Не обращая вниманья на рёв моторов;

Подобно нимбам, блестят полукружья лысых загаров,

В руках – по библии (век просвещения, век позора).

По Виа Домино еле тащимся к храму,

Он где-то здесь в проёме кишащих улиц.

Бедрастая Магдалина ведёт нас прямо,

Взлетая вверх с проворством юной косули.

И белокаменный, вырос в проулке собор, как чудо,

Светлый, резной, высокий, летящий в небо.

Если это и готика – это круто.

Святой Жануарий! А как причаститься мне бы?!

Гений рождает гром. Ничтожество – трепет.

Мне бы припасть во прахе к твоим ступеням…

Сиеста. Хранитель гонит тех, что в отрепьях

За мелочью руки тянут, этих, что не успели

Исчезнуть в чреве собора, затворы камер

Наладив на свет и тени, приблизив фокус.

Он сгрёб бы всех, швырнув своими руками

Тела в костёр священный и встал к порогу… -

Фанат срамных столпов былых инквизиций,

Костлявый воин Христа безвестного званья, -

Что для него свобода, братство, юстиция?.. –

Хрустящий евро предмет его упования.

Не дам ни цента. Уж очень гадко его двуличье.
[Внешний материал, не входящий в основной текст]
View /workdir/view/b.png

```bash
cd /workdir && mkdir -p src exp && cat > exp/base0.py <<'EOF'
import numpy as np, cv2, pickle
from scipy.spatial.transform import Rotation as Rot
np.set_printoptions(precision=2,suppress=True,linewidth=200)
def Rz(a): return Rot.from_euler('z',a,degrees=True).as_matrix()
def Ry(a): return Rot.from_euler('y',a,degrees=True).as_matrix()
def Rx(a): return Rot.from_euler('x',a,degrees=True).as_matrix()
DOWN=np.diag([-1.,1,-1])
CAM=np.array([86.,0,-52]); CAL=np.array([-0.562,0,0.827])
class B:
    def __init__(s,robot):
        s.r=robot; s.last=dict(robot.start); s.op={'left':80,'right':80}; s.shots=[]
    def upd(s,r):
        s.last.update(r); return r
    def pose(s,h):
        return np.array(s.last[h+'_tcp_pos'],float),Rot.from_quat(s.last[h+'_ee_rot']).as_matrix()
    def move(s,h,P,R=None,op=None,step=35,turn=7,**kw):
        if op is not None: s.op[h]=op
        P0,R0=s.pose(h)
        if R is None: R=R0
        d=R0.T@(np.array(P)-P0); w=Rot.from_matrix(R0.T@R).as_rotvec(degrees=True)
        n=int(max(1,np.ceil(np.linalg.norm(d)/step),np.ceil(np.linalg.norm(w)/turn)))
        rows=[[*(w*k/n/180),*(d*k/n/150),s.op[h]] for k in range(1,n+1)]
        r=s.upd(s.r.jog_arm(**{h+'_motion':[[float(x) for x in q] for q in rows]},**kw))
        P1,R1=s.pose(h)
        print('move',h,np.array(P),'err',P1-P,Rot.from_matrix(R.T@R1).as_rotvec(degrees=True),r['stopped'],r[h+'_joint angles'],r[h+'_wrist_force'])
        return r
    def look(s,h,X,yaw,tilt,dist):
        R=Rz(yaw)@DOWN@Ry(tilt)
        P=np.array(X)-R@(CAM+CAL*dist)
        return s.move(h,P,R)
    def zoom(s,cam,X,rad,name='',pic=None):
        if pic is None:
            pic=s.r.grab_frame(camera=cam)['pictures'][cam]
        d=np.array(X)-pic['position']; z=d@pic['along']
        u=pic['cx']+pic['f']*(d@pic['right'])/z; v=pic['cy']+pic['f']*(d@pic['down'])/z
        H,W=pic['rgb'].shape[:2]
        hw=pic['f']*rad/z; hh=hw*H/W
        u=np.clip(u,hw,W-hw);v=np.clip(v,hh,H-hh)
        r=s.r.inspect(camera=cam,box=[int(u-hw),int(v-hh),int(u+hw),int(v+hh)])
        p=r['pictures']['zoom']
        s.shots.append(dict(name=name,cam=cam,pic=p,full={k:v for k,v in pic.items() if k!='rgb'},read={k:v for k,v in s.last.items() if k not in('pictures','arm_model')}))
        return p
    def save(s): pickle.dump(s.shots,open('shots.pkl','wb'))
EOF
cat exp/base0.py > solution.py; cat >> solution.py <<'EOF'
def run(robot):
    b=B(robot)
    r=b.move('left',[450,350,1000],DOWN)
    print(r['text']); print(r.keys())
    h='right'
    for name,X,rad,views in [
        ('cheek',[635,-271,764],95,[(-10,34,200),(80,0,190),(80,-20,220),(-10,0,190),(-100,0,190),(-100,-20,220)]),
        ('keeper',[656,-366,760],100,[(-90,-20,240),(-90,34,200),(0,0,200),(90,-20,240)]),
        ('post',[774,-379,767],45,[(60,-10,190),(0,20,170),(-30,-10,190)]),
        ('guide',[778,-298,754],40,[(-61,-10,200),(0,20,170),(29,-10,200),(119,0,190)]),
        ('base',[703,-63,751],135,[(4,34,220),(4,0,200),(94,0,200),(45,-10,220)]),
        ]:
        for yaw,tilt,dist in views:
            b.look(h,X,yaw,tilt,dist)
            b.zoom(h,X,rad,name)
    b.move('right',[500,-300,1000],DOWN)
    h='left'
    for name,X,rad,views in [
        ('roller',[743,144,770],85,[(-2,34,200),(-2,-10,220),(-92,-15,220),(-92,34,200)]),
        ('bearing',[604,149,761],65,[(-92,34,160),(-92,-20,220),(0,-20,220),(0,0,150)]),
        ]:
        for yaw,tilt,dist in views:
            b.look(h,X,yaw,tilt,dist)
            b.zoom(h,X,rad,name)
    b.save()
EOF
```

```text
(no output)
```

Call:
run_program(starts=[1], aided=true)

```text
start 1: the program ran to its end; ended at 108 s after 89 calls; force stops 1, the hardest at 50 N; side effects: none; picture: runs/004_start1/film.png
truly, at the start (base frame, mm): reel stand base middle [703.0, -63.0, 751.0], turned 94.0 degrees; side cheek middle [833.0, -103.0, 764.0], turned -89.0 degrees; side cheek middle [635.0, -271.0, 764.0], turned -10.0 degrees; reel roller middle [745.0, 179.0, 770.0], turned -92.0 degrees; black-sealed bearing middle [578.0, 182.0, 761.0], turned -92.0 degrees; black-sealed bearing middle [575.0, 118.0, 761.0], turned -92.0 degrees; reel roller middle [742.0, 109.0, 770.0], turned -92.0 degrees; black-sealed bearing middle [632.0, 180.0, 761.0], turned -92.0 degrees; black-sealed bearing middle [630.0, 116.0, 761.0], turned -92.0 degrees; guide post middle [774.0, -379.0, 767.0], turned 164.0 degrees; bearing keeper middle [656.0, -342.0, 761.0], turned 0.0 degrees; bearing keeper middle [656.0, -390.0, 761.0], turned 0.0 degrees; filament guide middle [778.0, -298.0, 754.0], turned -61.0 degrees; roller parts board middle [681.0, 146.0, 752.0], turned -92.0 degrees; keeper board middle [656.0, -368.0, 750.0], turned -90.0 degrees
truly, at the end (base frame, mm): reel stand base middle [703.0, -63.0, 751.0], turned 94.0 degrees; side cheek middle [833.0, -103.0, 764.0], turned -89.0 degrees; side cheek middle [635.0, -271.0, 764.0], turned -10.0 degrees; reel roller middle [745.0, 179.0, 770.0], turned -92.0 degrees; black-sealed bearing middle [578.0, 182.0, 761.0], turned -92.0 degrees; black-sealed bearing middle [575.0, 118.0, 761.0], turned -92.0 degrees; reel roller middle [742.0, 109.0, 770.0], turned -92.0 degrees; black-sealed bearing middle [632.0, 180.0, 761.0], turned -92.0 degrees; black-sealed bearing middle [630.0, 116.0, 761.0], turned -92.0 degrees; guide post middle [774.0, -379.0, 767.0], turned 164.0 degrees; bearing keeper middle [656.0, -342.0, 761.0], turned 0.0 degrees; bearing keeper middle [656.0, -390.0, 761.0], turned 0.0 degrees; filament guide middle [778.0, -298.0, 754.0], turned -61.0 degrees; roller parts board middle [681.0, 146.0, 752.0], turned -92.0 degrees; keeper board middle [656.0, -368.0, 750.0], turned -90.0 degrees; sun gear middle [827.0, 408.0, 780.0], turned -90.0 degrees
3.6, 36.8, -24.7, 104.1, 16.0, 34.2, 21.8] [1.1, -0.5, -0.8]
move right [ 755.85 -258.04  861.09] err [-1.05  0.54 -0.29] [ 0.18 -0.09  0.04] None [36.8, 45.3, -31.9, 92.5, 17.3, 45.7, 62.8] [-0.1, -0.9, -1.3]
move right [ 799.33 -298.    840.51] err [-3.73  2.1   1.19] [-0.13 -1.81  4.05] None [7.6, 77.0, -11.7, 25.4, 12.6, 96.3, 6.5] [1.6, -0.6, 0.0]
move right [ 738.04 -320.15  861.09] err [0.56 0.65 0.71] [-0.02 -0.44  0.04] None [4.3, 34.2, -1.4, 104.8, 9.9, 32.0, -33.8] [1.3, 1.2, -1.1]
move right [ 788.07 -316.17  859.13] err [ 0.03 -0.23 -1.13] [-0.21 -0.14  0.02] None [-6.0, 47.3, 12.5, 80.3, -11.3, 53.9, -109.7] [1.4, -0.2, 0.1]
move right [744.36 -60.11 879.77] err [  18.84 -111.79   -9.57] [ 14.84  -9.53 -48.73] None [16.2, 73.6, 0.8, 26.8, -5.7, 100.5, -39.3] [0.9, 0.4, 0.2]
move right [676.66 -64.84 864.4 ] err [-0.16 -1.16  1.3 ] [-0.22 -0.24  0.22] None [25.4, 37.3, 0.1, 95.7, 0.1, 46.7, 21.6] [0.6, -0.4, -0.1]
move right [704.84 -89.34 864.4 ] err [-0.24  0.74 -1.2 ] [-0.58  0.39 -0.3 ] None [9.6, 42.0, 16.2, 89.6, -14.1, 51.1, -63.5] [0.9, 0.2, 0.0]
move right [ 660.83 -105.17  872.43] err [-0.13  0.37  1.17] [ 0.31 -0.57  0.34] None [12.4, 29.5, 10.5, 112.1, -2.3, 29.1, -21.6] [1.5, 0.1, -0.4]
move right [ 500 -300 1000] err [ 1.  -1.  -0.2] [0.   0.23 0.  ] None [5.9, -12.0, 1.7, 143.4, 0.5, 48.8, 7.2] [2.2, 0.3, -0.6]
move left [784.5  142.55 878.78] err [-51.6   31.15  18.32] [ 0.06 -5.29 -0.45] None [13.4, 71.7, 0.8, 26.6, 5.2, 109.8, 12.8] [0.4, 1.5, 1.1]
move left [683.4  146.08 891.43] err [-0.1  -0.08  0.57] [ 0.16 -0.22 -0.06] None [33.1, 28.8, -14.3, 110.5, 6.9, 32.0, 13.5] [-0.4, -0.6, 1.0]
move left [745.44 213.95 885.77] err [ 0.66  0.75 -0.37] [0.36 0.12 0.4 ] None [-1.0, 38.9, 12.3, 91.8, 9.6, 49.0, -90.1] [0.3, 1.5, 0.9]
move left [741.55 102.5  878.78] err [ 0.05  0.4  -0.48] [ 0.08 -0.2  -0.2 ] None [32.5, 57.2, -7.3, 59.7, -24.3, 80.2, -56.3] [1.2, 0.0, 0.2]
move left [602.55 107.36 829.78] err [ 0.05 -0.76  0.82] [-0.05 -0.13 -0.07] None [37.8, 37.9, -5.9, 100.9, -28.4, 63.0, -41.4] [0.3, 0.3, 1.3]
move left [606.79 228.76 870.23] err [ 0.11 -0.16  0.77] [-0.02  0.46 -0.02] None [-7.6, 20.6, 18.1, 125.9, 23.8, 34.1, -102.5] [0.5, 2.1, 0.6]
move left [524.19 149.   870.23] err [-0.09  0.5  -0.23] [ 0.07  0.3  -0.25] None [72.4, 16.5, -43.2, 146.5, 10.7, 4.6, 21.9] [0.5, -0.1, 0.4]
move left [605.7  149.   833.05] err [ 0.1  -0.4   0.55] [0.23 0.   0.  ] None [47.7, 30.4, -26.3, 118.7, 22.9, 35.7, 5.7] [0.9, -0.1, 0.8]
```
Таких видали. У нас такими полна держава.

Пора обратно. Углы срезаем до неприличья.

Бежим налево. Срезаем площадь. Бежим направо.

Бежим, забирая в память высоких окон

Увитые плющем ставни, в кофейнях – старцев,

Собак под солнцем спящих, забытых богом,

И лавки дурным фуфлом торгующих тайцев;

Часовни, башни и башенки, -  те с часами,

Давно стоящими, эти – с резьбой и звоном,

Фонтанчики, из которых мы пили сами

И обливались, и те, что служили фоном,

Когда снимали поспешно неброский вид

Дрожащей камерой в потных объятьях наших.

Со средневековием были мы визави.

И говорили с ним. И не удивлялись даже.

Усатый мороженщик нам громоздил вензеля

Кофейно-миндального цвета в картонные плошки…

А мы торопились, под нами горела земля,

И плавились сливки, струясь с одноразовой ложки.

Потом, задыхаясь, метались в гудящем порту,

Взвалив на себя, до такси волокли чемоданы,

Летели по трассе стрелой на предельном ходу

Под пенье таксиста и хриплый басок Челентано.

И мы уезжали из этой безумной страны,

Где люди поют, не смущаясь любых ситуаций;

Качался Везувий, всплывая у нас со спины,

И яхты качались, пока ещё были видны…

Да, многое дивно на свете, приятель Гораций!